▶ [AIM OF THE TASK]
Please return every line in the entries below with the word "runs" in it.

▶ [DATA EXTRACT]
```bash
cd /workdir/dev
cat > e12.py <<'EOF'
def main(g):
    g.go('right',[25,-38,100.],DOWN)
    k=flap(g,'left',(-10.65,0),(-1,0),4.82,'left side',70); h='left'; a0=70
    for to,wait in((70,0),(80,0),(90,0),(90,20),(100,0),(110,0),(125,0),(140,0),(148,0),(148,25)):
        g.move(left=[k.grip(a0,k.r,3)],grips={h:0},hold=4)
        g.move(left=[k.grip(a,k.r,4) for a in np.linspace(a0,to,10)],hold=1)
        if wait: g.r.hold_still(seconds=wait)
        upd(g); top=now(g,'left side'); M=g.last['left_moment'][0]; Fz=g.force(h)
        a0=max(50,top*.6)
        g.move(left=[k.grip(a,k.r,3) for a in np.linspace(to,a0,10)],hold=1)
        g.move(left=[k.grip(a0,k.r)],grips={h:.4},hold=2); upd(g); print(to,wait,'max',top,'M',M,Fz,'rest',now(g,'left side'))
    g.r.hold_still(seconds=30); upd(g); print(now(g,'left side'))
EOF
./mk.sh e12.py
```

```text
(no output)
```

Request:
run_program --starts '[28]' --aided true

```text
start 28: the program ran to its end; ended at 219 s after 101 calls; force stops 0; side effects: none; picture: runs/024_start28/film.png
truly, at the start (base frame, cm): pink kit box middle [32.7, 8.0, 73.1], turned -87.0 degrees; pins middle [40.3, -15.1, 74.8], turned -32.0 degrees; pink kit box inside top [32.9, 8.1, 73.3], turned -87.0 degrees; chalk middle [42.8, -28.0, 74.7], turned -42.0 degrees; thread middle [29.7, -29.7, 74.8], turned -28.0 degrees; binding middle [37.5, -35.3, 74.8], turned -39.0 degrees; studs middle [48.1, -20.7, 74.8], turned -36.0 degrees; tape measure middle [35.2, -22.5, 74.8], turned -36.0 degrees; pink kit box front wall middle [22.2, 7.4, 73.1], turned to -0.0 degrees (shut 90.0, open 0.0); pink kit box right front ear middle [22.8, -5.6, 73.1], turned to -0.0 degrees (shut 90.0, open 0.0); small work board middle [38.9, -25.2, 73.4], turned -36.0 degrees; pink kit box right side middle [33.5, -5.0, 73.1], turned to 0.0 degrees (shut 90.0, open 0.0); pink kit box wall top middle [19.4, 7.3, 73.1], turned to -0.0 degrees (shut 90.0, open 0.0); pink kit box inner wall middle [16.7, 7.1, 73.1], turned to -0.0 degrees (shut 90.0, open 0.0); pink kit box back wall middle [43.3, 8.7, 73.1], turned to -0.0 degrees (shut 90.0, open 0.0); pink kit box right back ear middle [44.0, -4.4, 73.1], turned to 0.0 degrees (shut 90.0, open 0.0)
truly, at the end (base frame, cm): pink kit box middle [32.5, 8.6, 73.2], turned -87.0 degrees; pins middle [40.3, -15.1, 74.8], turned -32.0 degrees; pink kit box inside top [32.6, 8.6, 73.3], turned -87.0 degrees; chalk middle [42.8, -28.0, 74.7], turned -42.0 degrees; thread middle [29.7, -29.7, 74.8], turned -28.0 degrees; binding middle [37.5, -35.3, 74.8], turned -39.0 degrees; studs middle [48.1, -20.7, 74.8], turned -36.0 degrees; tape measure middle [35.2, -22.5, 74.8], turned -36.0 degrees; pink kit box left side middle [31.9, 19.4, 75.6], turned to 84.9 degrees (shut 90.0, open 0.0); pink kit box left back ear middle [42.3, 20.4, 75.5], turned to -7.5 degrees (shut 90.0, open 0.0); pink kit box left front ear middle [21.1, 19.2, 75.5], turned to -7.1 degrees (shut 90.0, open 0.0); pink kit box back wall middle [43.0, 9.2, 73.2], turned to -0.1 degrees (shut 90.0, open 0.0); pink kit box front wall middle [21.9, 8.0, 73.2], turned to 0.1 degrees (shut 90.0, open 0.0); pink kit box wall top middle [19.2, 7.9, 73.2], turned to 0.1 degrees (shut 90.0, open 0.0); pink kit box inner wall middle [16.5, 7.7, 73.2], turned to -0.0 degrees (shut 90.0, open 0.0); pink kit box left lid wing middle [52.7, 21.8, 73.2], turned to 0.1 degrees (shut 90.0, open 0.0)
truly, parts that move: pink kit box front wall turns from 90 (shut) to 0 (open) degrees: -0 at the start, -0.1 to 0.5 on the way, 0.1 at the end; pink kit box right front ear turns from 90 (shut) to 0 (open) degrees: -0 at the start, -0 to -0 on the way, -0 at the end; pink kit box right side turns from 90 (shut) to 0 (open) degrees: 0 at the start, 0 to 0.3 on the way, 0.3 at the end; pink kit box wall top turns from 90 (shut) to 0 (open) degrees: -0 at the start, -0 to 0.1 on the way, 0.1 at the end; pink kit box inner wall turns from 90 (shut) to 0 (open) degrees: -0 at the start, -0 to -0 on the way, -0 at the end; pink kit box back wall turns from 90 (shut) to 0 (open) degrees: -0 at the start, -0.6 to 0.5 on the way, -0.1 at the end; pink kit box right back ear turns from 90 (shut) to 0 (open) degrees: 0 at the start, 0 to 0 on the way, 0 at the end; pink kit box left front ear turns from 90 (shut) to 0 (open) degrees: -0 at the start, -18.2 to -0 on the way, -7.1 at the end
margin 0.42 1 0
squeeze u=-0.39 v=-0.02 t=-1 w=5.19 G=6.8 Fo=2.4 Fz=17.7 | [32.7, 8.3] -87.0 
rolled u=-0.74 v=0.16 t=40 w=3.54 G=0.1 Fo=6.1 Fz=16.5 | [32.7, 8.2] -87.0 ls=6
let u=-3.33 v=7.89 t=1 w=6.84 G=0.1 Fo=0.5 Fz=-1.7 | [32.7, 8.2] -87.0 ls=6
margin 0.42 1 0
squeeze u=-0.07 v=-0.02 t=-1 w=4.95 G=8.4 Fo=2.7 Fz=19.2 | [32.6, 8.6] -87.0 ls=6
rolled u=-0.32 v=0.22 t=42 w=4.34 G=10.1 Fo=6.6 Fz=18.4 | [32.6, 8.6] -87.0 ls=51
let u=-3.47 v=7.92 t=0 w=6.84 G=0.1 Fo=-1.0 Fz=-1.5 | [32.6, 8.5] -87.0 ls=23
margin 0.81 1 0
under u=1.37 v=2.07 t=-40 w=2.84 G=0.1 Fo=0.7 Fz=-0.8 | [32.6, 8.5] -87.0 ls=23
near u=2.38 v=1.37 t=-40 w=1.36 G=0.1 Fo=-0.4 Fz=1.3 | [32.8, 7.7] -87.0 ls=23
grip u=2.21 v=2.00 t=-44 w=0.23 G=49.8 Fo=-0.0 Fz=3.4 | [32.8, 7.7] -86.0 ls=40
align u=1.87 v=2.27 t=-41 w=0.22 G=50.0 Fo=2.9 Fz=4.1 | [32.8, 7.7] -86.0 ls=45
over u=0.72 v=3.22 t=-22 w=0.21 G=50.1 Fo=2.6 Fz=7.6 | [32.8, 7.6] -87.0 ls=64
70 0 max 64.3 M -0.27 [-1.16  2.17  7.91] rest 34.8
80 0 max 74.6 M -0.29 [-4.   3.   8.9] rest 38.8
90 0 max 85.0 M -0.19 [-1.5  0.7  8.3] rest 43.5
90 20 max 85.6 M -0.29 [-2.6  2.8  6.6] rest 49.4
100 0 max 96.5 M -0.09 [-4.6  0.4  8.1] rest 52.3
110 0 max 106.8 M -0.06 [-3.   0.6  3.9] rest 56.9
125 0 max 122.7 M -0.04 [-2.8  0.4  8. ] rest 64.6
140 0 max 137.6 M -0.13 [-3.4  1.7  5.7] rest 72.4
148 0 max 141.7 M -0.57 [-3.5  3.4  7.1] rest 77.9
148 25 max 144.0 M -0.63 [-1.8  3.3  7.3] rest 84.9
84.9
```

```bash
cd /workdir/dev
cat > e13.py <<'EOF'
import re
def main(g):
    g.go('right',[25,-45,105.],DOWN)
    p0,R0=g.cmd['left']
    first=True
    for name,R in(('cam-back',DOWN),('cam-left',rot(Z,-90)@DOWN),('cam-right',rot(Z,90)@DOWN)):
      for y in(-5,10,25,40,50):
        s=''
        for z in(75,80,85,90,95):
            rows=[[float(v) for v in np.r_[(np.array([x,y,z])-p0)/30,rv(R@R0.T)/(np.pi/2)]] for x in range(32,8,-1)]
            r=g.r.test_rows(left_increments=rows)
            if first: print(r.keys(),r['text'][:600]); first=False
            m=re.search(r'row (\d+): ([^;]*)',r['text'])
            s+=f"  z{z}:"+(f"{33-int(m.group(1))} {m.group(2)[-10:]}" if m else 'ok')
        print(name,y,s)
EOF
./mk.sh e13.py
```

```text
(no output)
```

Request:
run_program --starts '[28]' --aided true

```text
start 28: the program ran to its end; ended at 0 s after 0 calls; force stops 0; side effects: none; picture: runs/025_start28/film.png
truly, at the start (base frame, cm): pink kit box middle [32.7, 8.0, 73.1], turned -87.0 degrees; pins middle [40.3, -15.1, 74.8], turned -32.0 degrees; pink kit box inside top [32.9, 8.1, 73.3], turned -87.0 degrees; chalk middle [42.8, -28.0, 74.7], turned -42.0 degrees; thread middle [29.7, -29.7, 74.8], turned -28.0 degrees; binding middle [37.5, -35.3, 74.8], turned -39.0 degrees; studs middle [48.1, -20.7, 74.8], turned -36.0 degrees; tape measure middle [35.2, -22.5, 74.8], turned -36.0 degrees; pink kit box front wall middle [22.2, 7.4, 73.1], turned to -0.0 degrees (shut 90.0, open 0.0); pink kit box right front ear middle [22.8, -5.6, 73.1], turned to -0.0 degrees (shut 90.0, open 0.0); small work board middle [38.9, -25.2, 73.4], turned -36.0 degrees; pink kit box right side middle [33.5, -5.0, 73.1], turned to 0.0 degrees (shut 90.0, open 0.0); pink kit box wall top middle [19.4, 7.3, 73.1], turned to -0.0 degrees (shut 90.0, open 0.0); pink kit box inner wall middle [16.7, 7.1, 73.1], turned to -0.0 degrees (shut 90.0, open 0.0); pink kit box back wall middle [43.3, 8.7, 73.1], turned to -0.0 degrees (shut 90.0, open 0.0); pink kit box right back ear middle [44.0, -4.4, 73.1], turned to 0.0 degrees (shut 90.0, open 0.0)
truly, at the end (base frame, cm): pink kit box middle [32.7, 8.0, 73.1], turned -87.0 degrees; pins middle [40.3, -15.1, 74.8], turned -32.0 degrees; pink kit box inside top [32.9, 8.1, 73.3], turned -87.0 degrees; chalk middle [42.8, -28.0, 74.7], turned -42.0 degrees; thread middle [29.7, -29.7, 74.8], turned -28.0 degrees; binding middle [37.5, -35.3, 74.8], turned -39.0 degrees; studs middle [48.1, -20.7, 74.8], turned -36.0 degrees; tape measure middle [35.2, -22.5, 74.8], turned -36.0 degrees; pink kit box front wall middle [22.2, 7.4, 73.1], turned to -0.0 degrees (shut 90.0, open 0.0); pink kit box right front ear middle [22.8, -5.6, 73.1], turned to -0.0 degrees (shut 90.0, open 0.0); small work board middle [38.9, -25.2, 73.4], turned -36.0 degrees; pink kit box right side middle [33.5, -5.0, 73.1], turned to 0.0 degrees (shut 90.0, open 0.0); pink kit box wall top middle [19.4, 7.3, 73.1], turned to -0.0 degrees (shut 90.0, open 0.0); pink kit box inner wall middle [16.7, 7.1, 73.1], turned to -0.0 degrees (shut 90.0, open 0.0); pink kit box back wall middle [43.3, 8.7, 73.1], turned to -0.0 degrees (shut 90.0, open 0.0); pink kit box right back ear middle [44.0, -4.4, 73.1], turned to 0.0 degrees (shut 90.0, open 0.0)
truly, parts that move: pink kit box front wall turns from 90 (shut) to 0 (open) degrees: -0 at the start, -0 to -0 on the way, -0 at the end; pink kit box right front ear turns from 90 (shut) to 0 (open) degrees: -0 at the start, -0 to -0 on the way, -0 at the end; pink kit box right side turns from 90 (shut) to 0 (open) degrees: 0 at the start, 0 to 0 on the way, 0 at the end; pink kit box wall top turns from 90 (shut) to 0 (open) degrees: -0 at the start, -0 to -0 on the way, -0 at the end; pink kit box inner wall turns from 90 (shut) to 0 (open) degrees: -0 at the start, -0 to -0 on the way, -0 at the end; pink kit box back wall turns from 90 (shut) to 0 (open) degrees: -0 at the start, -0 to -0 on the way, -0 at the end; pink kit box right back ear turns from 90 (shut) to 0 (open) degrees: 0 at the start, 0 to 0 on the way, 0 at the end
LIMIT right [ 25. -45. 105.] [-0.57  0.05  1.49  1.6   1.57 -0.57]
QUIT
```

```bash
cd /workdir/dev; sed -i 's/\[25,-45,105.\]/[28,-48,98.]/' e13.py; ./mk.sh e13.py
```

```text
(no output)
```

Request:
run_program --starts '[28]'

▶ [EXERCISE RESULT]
start 28: the program ran to its end; ended at 219 s after 101 calls; force stops 0; side effects: none; picture: runs/024_start28/film.png
start 28: the program ran to its end; ended at 0 s after 0 calls; force stops 0; side effects: none; picture: runs/025_start28/film.png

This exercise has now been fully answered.